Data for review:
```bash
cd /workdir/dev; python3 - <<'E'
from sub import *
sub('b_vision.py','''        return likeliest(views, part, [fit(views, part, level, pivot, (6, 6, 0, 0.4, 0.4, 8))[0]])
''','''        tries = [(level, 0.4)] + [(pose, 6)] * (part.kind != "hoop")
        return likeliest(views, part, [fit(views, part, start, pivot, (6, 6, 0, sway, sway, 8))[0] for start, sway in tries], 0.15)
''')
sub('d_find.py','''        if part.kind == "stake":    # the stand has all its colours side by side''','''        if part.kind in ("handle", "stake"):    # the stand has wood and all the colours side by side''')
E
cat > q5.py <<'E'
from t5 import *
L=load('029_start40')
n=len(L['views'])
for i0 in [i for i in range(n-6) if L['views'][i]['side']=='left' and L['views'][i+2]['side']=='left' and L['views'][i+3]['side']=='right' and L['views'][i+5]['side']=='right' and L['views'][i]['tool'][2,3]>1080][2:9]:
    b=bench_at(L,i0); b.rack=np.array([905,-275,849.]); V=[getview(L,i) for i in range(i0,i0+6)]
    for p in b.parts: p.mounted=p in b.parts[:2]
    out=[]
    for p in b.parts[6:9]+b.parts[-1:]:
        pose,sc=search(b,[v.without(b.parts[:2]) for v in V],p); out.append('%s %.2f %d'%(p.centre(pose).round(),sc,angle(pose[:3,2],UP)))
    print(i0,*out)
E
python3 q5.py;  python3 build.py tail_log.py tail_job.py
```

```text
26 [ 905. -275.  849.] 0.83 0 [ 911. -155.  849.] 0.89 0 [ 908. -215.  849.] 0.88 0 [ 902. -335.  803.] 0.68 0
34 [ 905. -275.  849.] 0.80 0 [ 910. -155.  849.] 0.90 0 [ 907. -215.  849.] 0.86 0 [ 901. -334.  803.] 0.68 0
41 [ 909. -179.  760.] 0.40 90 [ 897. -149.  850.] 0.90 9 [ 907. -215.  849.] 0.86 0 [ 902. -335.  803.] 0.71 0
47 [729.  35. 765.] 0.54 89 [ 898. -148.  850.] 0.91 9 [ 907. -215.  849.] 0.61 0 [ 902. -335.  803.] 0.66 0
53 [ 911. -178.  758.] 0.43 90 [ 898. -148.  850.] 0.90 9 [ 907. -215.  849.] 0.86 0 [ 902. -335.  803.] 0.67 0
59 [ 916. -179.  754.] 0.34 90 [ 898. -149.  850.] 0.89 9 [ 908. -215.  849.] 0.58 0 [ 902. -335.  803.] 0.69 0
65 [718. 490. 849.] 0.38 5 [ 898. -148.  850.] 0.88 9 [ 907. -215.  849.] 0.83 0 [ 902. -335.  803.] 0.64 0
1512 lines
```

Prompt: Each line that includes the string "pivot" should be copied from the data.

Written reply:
sub('b_vision.py','''        return likeliest(views, part, [fit(views, part, level, pivot, (6, 6, 0, 0.4, 0.4, 8))[0]])
        return likeliest(views, part, [fit(views, part, start, pivot, (6, 6, 0, sway, sway, 8))[0] for start, sway in tries], 0.15)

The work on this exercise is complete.